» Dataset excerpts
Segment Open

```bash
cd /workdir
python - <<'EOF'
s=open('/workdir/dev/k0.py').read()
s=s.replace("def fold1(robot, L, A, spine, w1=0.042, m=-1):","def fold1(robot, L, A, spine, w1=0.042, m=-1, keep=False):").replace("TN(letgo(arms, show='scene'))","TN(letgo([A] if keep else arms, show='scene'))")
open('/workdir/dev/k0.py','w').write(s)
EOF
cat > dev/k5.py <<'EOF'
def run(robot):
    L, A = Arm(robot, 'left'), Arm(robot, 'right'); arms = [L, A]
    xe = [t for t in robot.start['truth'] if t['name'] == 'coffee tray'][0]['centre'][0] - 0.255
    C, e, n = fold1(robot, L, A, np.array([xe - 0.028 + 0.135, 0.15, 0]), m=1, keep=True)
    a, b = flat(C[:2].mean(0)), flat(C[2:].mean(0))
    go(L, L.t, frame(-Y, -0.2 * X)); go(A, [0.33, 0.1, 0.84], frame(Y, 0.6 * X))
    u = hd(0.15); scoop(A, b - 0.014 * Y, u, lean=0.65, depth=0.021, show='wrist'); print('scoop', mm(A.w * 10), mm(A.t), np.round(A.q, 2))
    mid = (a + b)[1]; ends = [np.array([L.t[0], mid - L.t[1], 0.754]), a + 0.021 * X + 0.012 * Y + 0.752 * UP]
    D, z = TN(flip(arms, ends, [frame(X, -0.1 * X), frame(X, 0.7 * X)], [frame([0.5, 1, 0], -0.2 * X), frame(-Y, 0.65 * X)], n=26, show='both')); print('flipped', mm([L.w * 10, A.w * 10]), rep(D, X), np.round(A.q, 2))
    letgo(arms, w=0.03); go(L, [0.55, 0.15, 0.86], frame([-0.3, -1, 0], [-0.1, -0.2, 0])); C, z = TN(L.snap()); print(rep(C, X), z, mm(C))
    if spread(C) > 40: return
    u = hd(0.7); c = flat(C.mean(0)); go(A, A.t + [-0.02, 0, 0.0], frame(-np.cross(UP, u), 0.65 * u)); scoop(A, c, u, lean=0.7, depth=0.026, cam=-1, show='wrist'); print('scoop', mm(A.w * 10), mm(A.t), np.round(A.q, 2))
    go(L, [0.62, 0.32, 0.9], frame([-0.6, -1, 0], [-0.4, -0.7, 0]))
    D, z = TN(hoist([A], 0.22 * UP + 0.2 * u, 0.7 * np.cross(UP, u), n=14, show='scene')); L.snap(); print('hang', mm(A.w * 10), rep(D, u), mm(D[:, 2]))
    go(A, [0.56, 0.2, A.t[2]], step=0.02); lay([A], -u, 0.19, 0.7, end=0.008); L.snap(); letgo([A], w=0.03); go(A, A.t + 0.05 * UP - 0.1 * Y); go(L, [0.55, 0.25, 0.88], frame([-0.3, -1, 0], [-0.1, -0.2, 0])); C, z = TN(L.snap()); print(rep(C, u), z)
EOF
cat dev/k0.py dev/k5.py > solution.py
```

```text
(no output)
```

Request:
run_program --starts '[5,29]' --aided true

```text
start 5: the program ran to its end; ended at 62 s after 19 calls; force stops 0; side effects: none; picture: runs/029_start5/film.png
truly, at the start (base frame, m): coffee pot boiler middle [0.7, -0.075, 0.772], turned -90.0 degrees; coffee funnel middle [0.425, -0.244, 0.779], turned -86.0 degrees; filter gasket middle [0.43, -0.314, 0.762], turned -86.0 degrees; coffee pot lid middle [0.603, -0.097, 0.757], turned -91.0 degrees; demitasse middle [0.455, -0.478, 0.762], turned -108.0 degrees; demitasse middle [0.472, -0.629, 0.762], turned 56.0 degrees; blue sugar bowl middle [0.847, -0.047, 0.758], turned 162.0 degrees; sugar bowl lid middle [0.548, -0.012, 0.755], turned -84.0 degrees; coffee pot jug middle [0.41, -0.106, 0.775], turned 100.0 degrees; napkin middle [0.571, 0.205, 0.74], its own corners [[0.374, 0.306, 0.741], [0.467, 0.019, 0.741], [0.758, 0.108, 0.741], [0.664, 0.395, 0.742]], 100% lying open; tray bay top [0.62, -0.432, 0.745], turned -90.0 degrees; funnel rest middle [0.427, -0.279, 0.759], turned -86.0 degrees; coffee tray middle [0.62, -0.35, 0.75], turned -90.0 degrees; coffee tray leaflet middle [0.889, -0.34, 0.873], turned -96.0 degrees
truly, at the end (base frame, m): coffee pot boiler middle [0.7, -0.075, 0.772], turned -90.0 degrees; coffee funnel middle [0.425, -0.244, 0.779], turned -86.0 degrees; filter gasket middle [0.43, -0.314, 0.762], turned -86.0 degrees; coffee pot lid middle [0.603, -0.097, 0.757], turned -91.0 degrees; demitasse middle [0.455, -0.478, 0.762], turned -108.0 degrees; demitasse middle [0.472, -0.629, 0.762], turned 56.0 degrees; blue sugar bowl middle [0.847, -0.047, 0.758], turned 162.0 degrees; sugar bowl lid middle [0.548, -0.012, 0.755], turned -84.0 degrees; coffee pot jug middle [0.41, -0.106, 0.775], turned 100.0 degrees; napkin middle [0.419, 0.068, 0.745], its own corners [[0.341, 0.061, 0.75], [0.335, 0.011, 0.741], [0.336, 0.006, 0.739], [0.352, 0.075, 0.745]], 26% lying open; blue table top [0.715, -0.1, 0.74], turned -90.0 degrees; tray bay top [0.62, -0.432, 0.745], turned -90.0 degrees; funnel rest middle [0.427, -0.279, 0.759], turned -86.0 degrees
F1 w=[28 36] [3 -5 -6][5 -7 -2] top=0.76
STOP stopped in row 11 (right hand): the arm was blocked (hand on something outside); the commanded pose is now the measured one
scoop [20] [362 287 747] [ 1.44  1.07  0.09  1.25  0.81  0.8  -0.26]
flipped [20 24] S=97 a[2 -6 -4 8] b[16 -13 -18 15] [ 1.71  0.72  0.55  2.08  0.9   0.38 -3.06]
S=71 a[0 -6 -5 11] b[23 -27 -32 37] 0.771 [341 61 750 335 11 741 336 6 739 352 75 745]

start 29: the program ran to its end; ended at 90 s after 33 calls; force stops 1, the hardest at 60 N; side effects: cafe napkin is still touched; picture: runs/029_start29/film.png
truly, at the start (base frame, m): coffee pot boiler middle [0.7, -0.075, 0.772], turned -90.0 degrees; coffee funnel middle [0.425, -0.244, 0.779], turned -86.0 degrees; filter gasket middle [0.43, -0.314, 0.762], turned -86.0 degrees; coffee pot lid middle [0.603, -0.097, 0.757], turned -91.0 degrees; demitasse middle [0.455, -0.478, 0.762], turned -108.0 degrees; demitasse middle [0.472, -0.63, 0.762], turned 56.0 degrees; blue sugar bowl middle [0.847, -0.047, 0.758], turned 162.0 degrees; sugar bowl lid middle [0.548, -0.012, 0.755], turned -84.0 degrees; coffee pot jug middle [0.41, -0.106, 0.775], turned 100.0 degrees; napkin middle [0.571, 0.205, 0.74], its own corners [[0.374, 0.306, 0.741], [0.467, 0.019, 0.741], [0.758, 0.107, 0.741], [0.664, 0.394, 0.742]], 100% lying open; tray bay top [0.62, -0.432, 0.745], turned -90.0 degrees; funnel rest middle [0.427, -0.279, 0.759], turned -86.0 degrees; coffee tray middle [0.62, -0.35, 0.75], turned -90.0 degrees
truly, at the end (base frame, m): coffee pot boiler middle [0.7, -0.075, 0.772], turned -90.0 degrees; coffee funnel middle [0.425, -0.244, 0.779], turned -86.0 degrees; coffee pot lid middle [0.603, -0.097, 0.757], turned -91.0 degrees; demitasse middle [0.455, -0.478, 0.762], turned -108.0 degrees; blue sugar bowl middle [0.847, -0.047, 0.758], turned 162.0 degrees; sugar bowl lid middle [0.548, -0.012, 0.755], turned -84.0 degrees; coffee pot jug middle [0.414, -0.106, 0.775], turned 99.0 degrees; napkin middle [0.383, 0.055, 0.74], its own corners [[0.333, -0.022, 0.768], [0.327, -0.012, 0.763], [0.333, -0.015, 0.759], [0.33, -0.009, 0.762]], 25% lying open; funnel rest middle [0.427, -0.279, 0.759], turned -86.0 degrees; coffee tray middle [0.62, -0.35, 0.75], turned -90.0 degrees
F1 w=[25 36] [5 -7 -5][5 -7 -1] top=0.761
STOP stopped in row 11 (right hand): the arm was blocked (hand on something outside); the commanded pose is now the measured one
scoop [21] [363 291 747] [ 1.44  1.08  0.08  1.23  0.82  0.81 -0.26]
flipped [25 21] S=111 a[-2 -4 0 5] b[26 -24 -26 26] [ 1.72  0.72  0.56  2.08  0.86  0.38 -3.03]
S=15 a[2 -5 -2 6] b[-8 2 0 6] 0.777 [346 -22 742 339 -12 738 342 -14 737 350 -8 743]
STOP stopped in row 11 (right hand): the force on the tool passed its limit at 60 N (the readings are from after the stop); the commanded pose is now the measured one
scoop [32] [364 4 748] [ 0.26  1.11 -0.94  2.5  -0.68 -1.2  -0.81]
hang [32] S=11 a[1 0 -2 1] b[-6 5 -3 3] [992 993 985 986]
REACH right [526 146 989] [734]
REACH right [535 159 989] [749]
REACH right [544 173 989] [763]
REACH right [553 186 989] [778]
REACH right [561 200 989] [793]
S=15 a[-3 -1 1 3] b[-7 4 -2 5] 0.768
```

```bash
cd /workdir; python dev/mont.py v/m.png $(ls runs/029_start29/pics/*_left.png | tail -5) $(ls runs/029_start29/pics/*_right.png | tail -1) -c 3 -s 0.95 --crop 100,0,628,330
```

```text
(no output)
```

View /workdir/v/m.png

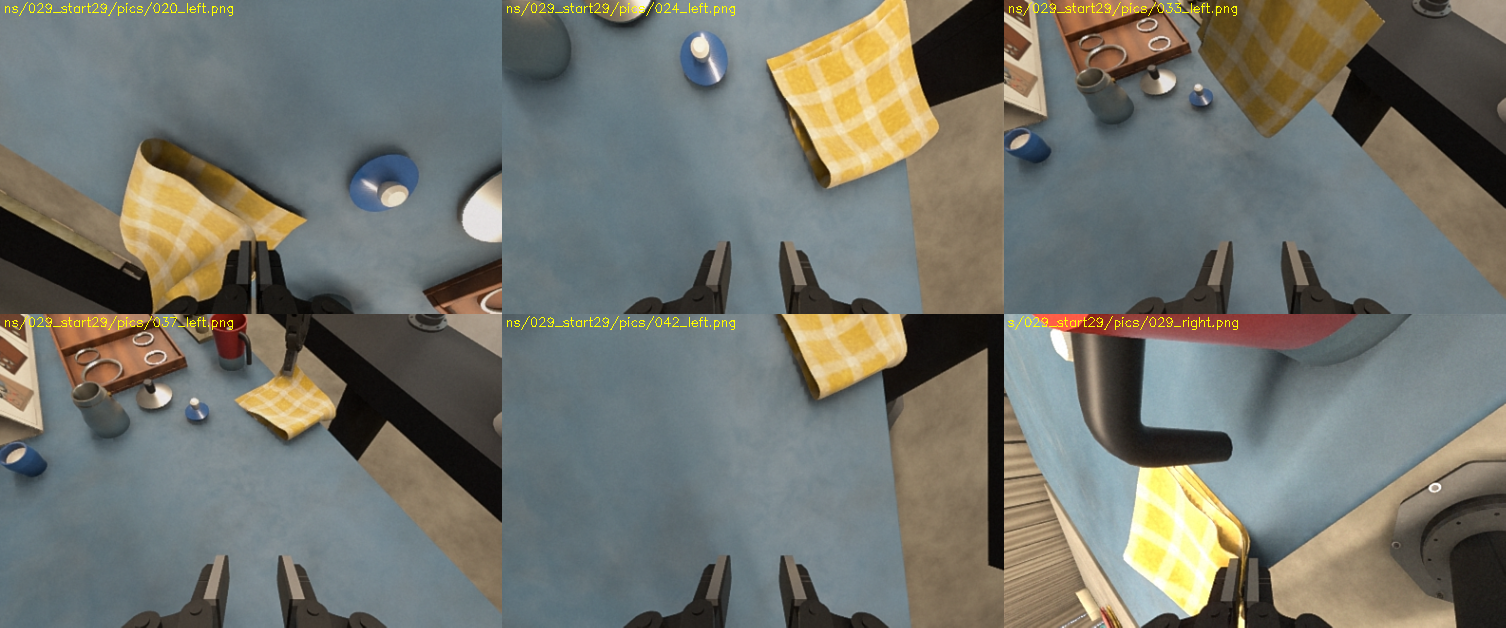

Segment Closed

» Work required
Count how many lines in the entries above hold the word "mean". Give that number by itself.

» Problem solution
2